Among the people banned from entering the United States for at least the next six months are many patients who had arranged for healthcare services in the country. The United States has among the best (and still the freest) healthcare systems in the world, and is the destination for many sick people with the need for specialized care often not available in their home countries.
More than 30 patients have been identified by hospitals around the country as being now unable to travel to the U.S. to receive care for which they had arranged. Canadian officials are stepping in, ostensibly to help these patients, especially those that are children, access healthcare in Canada instead.
"These children are being turned away solely because of where they were born," Ontario health minister Dr. Eric Hoskins said in a statement, according to Buzzfeed, which in its headline characterized Canada as stepping in despite Hoskins being a provincial minister. "As Ontarians, we have an obligation to respond when we know we have the ability to help."

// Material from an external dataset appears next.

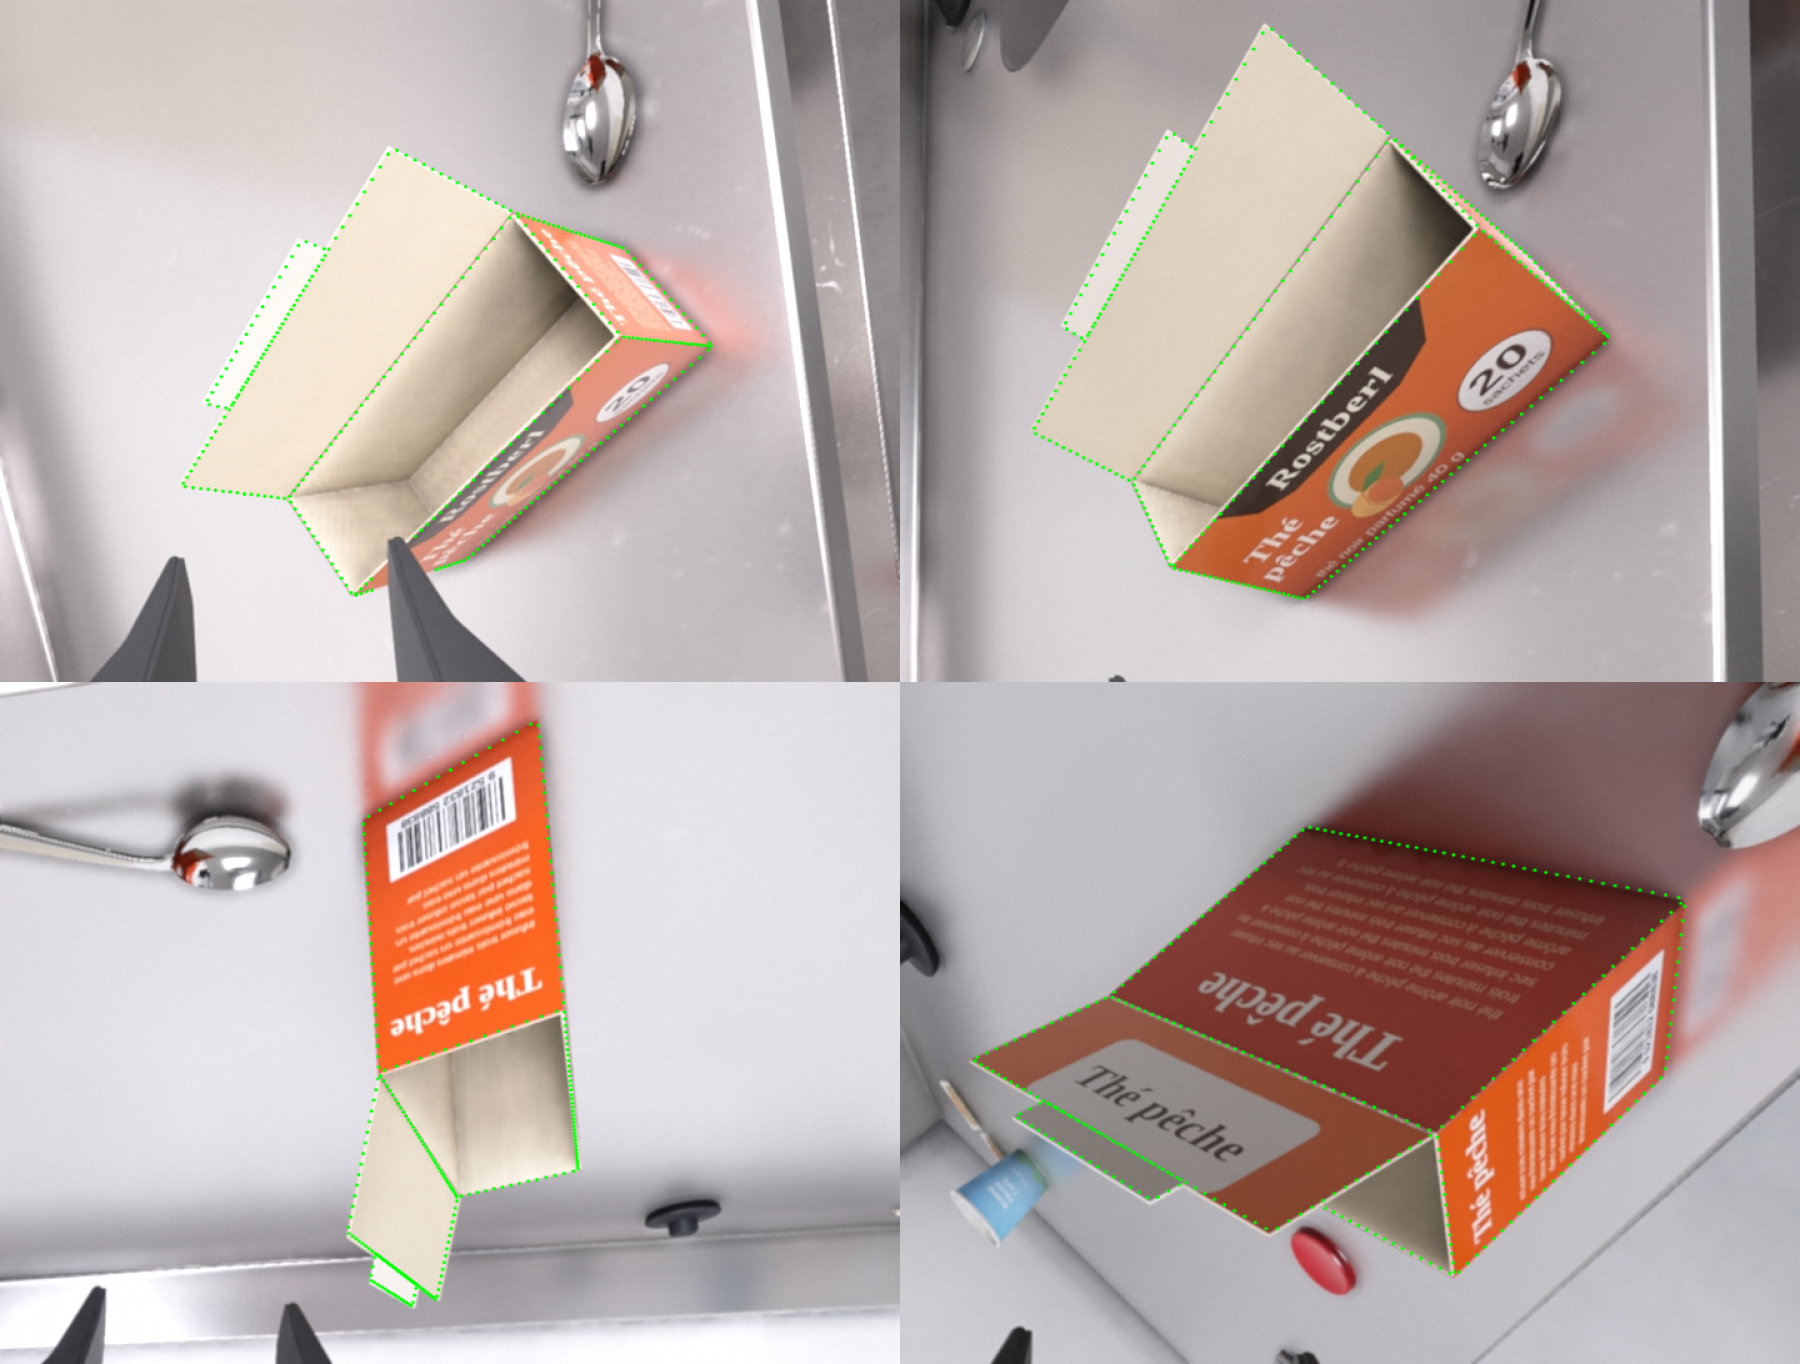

What Buzzfeed doesn't mention is that Hoskins will likely have to get some kind of exemption from the Canadian federal government to actually get the patients into Canada. That's because Canada bans entry by foreign nationals who are sick, not only when they are "likely to be a danger to public health or public safety" but also if they "might reasonably be expected to cause excessive demand on health or social services," meaning if your illness is pricey you may not get in. This has led to a number of high-profile immigration rejections by Canada, including of a South African doctor who wanted to settle in Canada but was denied because her child's autism would cost taxpayers too much money, and a Costa Rican family whose child had Down's Syndrome.
Canada's draconian immigrant health policies are a reminder of what makes the American system so special, on immigration and healthcare. The U.S. has historically been more open to immigrants than countries like Canada that know how to posture when a political opportunity is present. A largely still private, if not heavily regulated, healthcare system means the government does not have to find itself making decisions on how to treat human beings based on how much their ailments cost.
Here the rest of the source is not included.